Calculating your maximum heart rate in a running test

You can calculate your maximum heart rate in a running test. For this test, you will need a heart rate monitor. Please consult a physician before performing this test if you do not currently do endurance sports, if you are over 40, if you are overweight or if you have any history of heart problems.

You can do this test on the road, on a track or on a treadmill in a gym. The test will take you around 30 minutes in total and is pretty hard. Do not do the test if you already feel tired. It is also best if you perform this test alone, so you will not be destracted by others.

Warm up
To warm up, run in an easy and relaxed pace for 10 tot 15 minutes. Do not push during the warm up.

First 3 minutes all out
After this warm up, run for 3 minutes.
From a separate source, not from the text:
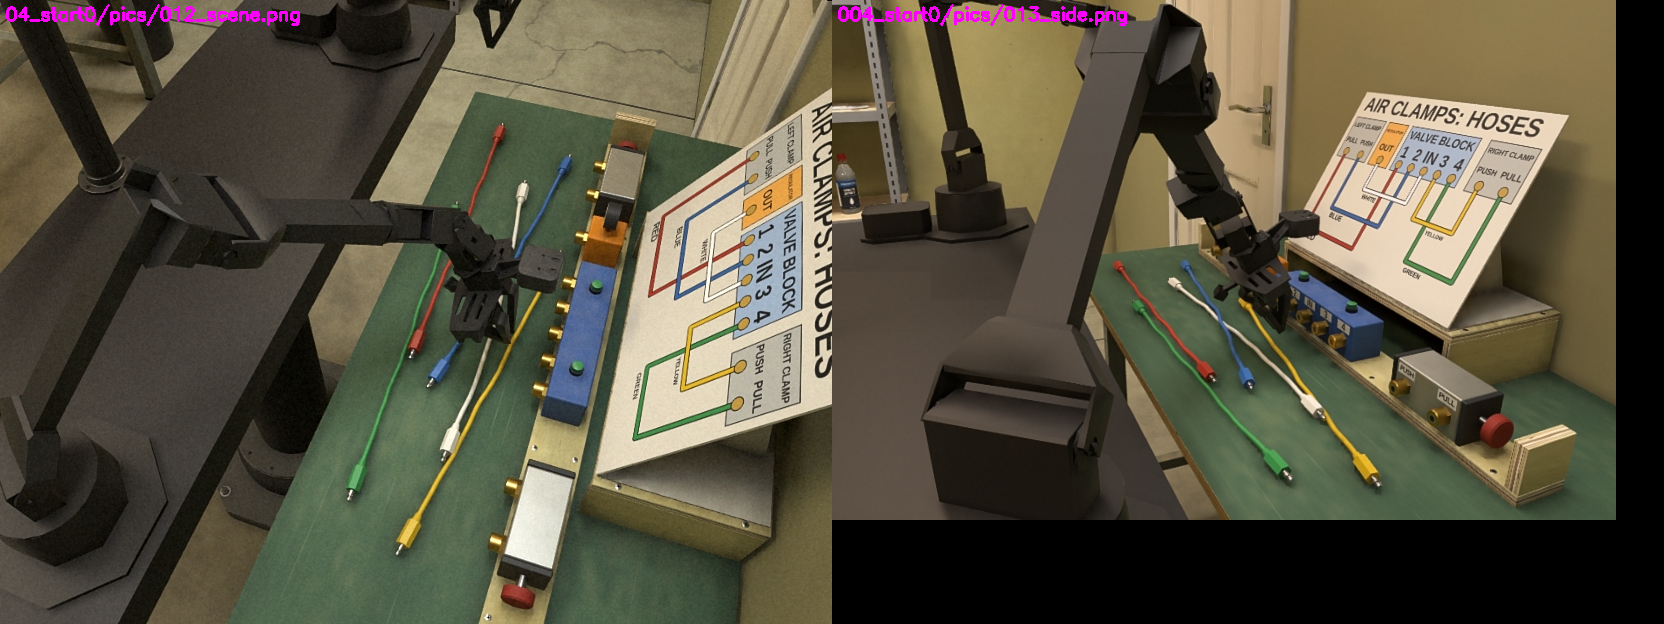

Go all out, as fast as you possibly can for the 3 minutes. Do not start too fast and run the 3 minutes in an even steady pace.

Easy jog in between
Run easy for 2 minutes.

Second 3 minutes all out
Run again for 3 minutes. Again, go all out, as fast as you possibly can. Run the 3 minutes in an even steady pace. Your maximum heart rate is the maximum heart rate you reach during this second 3-minute run.

Cool down
Run for at least 10 minutes easy to cool down.

Now that you know your maximum heart rate, you can use the table to translate it to your training zones. If you record your resting heart rate, you can also calculate your HRR zones.